Because of absolutely moronic literal scripture interpretations. These imbeciles take the Bible as some kind of all-purpose knowledge encyclopedia, instead of a moral guide.
Depends on the subject really, if you remove the bronze age barbarism it actually does have some decent life advice for living in a harmonious way with others, you obviously shouldn’t take anything it says as the final word though, it’s still a book from 3000 years ago with outdated values.
The Bible is not a moral guide. It has some moral rules in it but the vast majority of it is just stories, things like the descriptions of the temple, and hundreds of ways of saying that God is great.
The people who wrote it took the earlier parts of it to be literal truth.
You can see something, but that doesn’t mean it’s “space” and “planets”.
Look, he’s wrong, and the flat earth conspiracies are stupid. But, it’s not like the flat earth conspiracies can be debunked that easily. They have explanations of what you can see in a telescope.
The real problem is that life requires that life requires a chain of trust. You trust your parents growing up, then your teachers, the media, political leaders, religious leaders, friends, co-workers, whatever. Their knowledge is mostly based on their trusting various people in their lives, and so-on. Sure, I’ve seen images of the earth from space, but I have to trust that that’s what they really are, not elaborate fakes. I’ve never been to South America, but I have to trust that it exists. I have been to Europe, but I wasn’t personally flying the plane, so I have to trust that it wasn’t some elaborate plan to convince me that that continent exists.
A lot of trust in institutions has broken down lately. Sometimes that’s a good thing. If you look at WWI propaganda posters, they seem ridiculous. It’s good that governments can’t so easily convince their people to jump into a war. On the other hand, this is the result. People stop trusting experts, and start trusting random dudes on the Internet who make a good video.
I mean if you can’t believe that looking through a mirror and lens, and seeing the rings of Saturn can’t convince you it’s there… well we have words for that: delusional and psychotic. And people used to get hospitalized for it.

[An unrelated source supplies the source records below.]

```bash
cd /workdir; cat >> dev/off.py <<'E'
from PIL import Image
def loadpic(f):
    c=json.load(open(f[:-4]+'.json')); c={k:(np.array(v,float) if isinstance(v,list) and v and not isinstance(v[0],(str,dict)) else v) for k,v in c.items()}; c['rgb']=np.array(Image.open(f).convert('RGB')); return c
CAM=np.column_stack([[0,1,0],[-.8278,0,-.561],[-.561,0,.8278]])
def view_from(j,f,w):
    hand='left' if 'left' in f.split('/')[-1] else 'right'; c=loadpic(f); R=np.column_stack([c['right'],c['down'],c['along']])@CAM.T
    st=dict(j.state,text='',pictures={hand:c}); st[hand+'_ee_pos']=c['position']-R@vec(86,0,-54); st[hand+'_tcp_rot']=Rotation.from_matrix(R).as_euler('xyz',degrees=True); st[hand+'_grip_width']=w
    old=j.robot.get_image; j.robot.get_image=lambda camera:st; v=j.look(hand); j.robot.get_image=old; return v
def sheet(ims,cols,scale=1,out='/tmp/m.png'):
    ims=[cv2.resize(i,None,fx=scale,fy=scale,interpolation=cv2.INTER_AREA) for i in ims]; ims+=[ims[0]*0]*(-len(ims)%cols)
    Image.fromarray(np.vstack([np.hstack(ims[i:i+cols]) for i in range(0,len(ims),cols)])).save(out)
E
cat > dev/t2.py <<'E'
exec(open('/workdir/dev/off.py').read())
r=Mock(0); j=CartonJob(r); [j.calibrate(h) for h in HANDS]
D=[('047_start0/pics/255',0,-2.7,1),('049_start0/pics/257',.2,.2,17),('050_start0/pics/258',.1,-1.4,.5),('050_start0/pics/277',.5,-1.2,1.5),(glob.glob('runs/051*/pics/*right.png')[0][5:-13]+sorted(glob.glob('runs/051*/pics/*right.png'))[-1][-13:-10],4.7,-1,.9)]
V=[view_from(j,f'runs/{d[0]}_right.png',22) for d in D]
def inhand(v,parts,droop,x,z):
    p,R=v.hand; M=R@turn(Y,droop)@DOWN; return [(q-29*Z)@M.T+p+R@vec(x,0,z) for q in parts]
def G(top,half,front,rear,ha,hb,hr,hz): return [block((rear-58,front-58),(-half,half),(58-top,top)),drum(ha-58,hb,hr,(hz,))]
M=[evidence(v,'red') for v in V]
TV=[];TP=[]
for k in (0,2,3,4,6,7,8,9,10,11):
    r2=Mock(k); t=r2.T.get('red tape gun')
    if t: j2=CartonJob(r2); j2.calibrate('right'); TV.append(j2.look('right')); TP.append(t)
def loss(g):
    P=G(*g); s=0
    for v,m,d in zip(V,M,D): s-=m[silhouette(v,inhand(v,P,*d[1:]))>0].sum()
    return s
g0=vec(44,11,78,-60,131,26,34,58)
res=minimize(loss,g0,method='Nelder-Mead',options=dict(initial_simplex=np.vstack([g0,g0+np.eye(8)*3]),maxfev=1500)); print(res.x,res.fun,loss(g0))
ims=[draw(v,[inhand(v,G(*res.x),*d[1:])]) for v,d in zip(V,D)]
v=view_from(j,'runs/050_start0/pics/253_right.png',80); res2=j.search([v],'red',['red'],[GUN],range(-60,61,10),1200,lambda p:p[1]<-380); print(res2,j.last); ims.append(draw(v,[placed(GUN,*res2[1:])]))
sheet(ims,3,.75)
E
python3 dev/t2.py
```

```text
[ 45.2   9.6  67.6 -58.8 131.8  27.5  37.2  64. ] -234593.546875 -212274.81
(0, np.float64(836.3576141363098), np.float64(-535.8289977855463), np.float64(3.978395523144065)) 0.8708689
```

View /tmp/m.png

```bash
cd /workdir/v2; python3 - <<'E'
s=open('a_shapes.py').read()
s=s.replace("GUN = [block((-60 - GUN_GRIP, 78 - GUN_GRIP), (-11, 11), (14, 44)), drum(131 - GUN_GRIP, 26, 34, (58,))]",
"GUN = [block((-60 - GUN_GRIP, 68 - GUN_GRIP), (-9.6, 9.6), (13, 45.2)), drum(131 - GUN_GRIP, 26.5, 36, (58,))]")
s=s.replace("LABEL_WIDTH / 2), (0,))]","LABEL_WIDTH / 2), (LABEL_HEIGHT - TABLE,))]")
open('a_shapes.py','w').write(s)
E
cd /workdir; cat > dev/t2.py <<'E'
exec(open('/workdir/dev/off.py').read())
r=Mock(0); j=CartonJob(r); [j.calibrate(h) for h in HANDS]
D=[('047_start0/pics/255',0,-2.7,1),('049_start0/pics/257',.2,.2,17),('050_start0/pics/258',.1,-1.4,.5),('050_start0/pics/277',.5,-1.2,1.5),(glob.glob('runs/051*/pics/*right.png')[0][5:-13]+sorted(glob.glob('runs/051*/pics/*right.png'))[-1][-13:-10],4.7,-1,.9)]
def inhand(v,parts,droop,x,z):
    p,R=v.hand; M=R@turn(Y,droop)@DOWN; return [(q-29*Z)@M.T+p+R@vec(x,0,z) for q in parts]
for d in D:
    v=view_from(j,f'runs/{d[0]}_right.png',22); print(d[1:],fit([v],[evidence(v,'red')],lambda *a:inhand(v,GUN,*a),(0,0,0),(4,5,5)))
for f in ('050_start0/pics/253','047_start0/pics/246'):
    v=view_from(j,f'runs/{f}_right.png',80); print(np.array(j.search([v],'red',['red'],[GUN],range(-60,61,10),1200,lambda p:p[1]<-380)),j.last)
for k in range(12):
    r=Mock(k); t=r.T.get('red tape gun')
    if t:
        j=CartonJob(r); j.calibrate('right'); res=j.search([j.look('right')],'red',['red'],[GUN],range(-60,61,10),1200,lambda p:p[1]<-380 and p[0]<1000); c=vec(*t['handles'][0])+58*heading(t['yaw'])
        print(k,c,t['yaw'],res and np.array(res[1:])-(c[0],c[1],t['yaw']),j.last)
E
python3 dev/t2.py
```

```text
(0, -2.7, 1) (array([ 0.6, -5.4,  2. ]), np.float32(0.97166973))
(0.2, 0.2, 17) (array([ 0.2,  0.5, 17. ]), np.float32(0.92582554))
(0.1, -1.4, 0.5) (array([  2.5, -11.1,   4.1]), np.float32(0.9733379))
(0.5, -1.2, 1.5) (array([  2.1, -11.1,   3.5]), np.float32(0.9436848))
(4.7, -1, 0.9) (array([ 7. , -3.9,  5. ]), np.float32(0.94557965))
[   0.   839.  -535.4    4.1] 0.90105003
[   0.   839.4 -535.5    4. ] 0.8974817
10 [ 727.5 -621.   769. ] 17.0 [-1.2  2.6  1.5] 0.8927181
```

It can convince you that something’s there, but that doesn’t mean it’s a planet. You believe it’s a planet because of what you were taught in school, and maybe that all the things you were taught were consistent and reinforced each-other so it made sense. To the ancient Romans, it was a god, and we still celebrate that god at christmas (a.k.a. saturnalia). What you can see using a telescope is a circle-shaped thing with ring-shaped things around it. But, to decide that’s a planet means trusting that that object is in fact multiple times the size of the entire planet earth and more than a billion km away. What have you personally done to verify that the mass of Saturn is actually accurate? Are you just trusting what you were taught, or have you actually verified those claims?
Homosexuality used to be considered a psychiatric disorder, so I wouldn’t go by what people used to get hospitalized for. That’s just another example of how common knowledge, or “things everyone believes to be true” can change over time.
As I said, we can’t verify everything ourselves. We have to trust other people, and while it’s good to question what we think we know, we can’t question everything all the time.